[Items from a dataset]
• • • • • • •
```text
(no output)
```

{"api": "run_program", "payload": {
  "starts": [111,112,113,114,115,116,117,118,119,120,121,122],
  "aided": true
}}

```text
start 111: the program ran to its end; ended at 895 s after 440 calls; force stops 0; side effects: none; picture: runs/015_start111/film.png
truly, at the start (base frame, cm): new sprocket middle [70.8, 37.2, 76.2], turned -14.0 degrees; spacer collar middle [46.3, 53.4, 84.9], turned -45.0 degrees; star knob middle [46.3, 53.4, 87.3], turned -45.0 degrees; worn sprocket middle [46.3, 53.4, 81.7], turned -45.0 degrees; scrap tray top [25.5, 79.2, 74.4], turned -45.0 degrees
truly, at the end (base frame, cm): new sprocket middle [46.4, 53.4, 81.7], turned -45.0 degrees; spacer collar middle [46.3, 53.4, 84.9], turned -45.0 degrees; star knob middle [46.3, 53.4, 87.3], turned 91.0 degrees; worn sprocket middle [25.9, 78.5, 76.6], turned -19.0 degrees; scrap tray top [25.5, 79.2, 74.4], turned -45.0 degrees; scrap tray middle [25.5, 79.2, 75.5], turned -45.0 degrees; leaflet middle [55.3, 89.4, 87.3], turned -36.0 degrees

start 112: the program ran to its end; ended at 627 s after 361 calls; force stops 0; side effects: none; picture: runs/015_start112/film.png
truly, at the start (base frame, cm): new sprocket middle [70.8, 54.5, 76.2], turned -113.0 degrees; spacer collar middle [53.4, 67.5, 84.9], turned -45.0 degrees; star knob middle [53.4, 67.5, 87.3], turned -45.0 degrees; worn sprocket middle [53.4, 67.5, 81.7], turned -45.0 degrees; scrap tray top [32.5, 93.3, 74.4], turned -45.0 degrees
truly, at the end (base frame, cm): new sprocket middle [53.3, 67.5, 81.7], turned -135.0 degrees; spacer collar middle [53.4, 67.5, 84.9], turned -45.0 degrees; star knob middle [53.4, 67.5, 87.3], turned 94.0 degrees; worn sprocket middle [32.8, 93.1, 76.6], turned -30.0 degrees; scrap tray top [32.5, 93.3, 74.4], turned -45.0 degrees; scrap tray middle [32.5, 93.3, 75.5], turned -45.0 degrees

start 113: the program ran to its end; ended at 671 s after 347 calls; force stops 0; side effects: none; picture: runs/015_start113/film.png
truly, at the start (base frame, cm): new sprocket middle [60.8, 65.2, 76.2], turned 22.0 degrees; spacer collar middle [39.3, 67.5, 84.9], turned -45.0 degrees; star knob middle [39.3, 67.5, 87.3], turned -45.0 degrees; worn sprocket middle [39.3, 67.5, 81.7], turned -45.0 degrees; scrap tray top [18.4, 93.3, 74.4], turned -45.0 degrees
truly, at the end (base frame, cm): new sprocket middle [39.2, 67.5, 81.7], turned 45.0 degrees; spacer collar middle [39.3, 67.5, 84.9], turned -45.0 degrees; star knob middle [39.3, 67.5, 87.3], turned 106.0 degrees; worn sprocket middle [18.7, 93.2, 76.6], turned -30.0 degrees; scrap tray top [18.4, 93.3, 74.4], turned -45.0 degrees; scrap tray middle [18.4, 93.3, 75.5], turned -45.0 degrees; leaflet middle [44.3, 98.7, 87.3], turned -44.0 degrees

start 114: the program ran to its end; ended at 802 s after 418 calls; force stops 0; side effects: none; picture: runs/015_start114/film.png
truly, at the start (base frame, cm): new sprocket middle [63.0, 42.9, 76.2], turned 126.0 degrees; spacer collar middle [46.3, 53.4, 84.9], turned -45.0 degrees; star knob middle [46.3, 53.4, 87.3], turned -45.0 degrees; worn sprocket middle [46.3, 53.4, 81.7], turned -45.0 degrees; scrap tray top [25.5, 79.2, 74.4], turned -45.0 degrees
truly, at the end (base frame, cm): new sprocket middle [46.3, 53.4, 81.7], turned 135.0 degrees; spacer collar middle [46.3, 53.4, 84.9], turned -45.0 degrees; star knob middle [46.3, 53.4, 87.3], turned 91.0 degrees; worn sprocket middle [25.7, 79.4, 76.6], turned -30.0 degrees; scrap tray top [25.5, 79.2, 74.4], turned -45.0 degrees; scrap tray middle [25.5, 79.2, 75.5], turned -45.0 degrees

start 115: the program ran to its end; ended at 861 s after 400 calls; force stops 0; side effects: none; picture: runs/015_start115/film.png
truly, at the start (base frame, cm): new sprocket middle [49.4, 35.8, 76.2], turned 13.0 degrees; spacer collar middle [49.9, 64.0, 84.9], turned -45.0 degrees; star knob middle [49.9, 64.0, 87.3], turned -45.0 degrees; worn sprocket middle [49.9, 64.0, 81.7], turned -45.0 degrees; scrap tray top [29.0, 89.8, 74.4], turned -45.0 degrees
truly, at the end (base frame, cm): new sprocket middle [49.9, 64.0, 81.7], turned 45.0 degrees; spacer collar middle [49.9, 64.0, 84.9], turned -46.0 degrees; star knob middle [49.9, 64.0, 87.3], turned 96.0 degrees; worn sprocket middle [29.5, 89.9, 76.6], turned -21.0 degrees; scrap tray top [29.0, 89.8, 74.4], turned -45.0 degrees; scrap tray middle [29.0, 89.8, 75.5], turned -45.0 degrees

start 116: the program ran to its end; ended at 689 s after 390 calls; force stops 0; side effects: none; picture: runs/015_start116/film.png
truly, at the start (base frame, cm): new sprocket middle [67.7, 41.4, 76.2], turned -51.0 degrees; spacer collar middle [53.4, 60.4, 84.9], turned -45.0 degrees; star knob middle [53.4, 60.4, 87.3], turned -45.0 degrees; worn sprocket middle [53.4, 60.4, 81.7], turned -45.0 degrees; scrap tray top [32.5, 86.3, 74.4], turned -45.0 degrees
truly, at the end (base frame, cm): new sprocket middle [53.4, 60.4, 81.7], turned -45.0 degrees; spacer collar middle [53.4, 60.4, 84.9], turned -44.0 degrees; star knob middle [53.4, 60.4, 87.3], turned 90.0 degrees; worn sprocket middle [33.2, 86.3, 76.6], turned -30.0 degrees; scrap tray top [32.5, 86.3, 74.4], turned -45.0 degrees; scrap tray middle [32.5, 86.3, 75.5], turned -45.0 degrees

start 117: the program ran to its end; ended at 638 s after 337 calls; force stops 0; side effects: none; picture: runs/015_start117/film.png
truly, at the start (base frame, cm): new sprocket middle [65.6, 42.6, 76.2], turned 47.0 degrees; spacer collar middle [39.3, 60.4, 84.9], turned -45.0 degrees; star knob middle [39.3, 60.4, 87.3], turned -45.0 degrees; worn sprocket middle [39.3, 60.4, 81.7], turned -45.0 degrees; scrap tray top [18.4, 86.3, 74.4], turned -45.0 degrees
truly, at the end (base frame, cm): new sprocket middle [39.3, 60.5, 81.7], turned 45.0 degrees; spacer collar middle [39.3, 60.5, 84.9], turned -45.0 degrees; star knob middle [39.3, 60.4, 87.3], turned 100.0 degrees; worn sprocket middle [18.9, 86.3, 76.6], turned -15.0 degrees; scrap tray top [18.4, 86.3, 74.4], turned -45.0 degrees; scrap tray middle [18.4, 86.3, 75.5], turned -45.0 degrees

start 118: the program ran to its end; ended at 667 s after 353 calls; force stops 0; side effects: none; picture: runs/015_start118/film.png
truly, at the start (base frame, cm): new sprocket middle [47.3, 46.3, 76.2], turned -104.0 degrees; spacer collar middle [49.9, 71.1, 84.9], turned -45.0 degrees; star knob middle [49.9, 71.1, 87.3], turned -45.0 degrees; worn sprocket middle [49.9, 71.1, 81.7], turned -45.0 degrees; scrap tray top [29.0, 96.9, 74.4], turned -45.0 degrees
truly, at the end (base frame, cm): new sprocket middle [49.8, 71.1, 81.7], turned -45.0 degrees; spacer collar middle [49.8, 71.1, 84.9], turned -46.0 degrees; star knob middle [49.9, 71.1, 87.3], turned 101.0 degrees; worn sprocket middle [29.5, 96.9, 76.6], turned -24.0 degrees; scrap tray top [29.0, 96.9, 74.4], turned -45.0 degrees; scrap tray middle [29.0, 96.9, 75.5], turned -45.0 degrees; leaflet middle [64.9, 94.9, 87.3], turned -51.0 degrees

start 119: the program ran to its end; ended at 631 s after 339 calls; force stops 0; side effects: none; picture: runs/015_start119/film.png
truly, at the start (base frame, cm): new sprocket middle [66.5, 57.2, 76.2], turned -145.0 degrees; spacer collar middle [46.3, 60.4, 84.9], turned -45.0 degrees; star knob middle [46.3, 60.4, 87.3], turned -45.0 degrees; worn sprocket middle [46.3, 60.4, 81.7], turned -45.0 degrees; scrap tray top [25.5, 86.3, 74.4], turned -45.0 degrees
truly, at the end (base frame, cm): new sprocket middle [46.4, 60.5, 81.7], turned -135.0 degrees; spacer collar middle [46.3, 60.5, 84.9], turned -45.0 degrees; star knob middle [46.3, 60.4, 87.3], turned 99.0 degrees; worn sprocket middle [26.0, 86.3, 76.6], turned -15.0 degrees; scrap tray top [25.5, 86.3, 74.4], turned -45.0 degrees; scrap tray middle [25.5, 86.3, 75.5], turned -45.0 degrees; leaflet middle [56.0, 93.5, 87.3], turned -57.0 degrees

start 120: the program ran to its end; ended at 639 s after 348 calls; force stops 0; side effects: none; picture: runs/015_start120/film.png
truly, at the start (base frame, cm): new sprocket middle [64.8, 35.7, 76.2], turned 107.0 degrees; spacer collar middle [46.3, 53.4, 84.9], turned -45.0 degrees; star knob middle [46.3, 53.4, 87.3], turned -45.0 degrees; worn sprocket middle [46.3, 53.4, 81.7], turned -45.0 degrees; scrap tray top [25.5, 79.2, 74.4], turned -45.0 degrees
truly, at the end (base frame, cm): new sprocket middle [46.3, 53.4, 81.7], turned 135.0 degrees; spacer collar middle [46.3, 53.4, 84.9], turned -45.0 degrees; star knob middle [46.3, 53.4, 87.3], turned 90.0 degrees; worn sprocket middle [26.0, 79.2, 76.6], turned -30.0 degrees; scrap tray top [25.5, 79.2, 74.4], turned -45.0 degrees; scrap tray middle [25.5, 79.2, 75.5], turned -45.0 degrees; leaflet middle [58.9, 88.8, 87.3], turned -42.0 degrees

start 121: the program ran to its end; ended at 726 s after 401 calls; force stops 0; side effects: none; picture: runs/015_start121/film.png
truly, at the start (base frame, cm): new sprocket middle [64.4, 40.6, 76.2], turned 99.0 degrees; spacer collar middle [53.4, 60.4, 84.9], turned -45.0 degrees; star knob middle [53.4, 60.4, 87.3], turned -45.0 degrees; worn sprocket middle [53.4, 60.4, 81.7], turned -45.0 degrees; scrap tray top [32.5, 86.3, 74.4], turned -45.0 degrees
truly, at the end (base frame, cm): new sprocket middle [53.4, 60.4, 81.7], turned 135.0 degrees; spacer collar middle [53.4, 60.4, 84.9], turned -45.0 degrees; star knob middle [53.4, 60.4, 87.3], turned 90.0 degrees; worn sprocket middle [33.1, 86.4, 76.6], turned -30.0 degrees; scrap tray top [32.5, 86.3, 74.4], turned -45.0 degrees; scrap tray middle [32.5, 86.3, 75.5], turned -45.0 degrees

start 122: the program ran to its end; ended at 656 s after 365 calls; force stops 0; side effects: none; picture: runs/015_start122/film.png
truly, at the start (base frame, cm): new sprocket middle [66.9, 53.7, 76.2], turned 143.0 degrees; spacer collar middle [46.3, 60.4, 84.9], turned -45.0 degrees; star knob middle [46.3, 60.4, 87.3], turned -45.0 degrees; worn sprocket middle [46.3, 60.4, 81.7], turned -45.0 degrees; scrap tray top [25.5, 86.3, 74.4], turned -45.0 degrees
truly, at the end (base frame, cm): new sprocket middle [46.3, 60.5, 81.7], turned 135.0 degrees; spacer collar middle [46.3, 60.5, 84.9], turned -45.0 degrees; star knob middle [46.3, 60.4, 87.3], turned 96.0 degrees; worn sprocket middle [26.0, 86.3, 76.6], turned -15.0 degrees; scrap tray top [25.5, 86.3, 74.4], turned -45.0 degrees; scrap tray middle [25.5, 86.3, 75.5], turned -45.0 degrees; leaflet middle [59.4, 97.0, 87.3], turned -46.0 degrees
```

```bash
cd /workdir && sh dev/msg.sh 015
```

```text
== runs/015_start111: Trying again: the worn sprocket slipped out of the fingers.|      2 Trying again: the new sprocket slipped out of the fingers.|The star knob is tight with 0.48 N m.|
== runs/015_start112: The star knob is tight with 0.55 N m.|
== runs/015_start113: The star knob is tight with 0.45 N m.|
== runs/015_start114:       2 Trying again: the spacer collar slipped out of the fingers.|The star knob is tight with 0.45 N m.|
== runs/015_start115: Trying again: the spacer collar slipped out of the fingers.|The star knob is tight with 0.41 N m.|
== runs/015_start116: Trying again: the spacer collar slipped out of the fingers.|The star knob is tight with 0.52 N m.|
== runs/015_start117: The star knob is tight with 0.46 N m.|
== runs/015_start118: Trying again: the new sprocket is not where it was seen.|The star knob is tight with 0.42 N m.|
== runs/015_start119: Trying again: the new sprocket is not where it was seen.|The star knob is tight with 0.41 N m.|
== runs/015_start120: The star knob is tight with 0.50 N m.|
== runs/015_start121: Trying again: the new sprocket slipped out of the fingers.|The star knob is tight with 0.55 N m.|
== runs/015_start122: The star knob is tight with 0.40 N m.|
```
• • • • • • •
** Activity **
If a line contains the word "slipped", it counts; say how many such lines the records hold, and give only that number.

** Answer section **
5